Пожилые женщины, соседки и подруги, одна из которых, как это выяснилось в дальнейшем, была русской, другая – армянкой, а третья –ингерманландской финкой, встрепенулись в нашем присутствии, и похоронный механизм сразу же пришел в движение. Нам было объяснено, что тех жалких денег, которые мы собрали, вовсе не требуется, за все тайно УПЛОЧЕНО ПЛЕМЯННИКОМ, а требуется лишь МУЖСКАЯ СИЛА, чтобы сопроводить гроб до места его конечного назначения. Что мы и сделали, когда пришла черная машина похоронного бюро «Ритуал»… Немного постояли около разверстой могилы. Ветер трепал кудри Вадима Б., а наши с Владимиром К. кудри он не трепал, потому что я к тому времени уже изрядно облысел (скорей всего, от временной работы на урановых месторождениях), а Володя почему-то был стрижен наголо, если мне не изменяет слабеющая не по дням, а по часам память.
– Ну, мы пошли, – сказали мы, когда закончилась скорбная работа ловких могильных лопат, и нанятый могильщик виртуозно придал земле, покрывшей тетку, известную всем кладбищенскую форму округлого, удлиненного прямоугольника, не забыв установить временную табличку с ее инициалами, фамилией, датой явления в этот мир и ухода из него, а также поломать свежие розы, купленные нами в процессе похорон. (Дабы их тут же не украли кладбищенские воры, воров нынче развелось несчетно по стране, а может, это и всегда так было?)
– Как пошли? А помянуть? – сказали нам армянка, ингерманландская финка и наша соотечественница. – Все уже приготовлено, а иначе получится не по-русски, – подытожили они.
Так мы и оказались вновь в этом маленьком домике, где вскоре заблестели бутылки с водкой, перемежаемые обильной закуской, включающей в себя высокую стопку исходящих паром блинов.
Дело молодое – мы, надо признаться, изрядно переволновались тогда, проголодались и с аппетитом уплетали все те куски, которые подкладывали нам на тарелки заботливые женщины, и сами не чуравшиеся спиртного. В разговоре о жизненном пути покойной выяснилось, что она сильно переживала содеянную ею клевету, перед смертью целовала портрет племянника и злобно ругала большевиков за то, что они принудили ее сделать ЭТО, а она, тем не менее, все равно умирает. Общественно-политическую обстановку в стране наши сотрапезницы оценивали критически, с использованием ненормативной лексики, но о деятельности писателя С. тоже отзывались неодобрительно, именуя его «хорошим гусем».
– Ну, мы пошли, – наконец-то решились мы, когда погребальный стол был наконец опустошен, наши аргументы в защиту писателя С. иссякли, да к тому же и обстановка становилась странноватой, если не сказать грубее. Лица пьяных баб заалели от выпитой водки, одна из них затянула матерную частушку, другая все курила да курила, пуская дым красивыми кольцами, а третья публично сняла лифчик, на секунду продемонстрировав его содержимое и объяснив свой поступок тем, что он ей сегодня ЧЕГОЙ-ТО СИЛЬНО ТРЕТ.
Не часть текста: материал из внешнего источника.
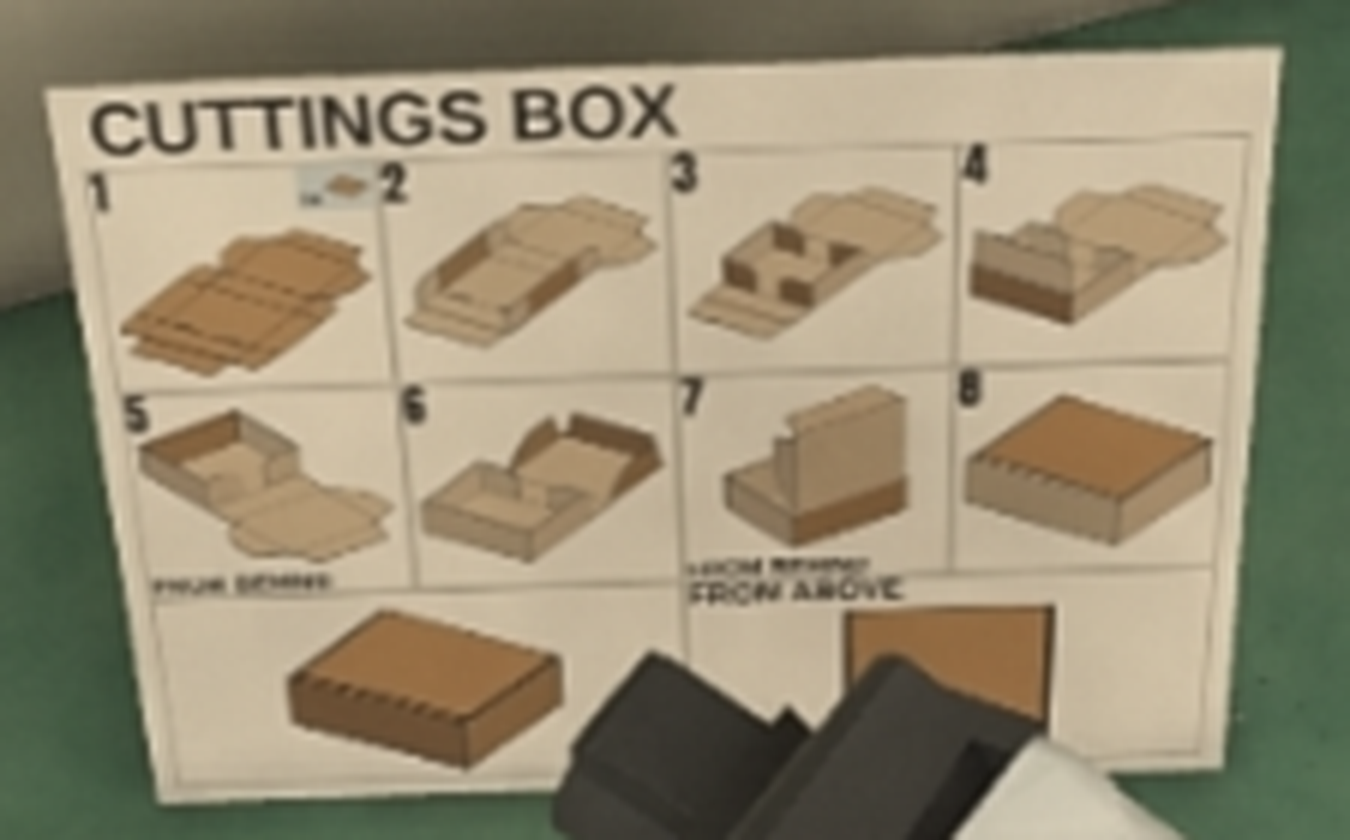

– Как пошли? А кисельку? А сладенького кисельку, милые мальчики? – захихикали и забормотали они, приближаясь к каждому из нас на опасное расстояние.
Мы и выскочили на улицу, где уже была ночь, но светила светлая луна, сопровождаемая мерцанием тоже довольно ярких звезд. Лаяли собаки. Старухи гнались за нами среди деревянных домов полтора квартала с развевающимися волосами, трясущимися частями тел и хриплыми зазывными воплями, как в аналогичном романе древнеримского писателя Петрония. Но молодость, как всегда, взяла свое, и мы, избыв погоню, счастливо попали на последнюю электричку до Москвы, радостно обсуждая случившееся под стук железных колес.
Владимир К. в 1987 году умер в казенной больнице от затяжной болезни, чуть-чуть не дожив до своей посмертной славы, Вадим Б. погиб у так называемого Белого дома в дни называемого так Второго коммунистического путча 1993 года. Я, родные, как видите, пока еще временно живой, как и все остальные жители планеты. Как и все вы, родные.